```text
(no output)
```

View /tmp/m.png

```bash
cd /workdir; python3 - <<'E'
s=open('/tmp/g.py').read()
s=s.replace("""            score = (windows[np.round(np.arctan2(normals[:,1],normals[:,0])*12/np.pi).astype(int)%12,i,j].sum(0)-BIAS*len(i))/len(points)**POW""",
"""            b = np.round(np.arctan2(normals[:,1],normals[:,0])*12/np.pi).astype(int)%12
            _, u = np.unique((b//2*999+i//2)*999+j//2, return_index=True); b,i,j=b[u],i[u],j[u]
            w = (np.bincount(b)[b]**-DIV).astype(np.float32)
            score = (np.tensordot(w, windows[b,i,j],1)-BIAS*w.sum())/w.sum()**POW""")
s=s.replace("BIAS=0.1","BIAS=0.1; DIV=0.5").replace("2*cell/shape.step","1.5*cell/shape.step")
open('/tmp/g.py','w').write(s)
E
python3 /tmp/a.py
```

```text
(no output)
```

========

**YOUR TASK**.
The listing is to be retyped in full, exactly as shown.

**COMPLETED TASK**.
```text
(no output)
```

View /tmp/m.png

```bash
cd /workdir; python3 - <<'E'
s=open('/tmp/g.py').read()
s=s.replace("""            score = (windows[np.round(np.arctan2(normals[:,1],normals[:,0])*12/np.pi).astype(int)%12,i,j].sum(0)-BIAS*len(i))/len(points)**POW""",
"""            b = np.round(np.arctan2(normals[:,1],normals[:,0])*12/np.pi).astype(int)%12
            _, u = np.unique((b//2*999+i//2)*999+j//2, return_index=True); b,i,j=b[u],i[u],j[u]
            w = (np.bincount(b)[b]**-DIV).astype(np.float32)
            score = (np.tensordot(w, windows[b,i,j],1)-BIAS*w.sum())/w.sum()**POW""")
s=s.replace("BIAS=0.1","BIAS=0.1; DIV=0.5").replace("2*cell/shape.step","1.5*cell/shape.step")
open('/tmp/g.py','w').write(s)
E
python3 /tmp/a.py
```

```text
(no output)
```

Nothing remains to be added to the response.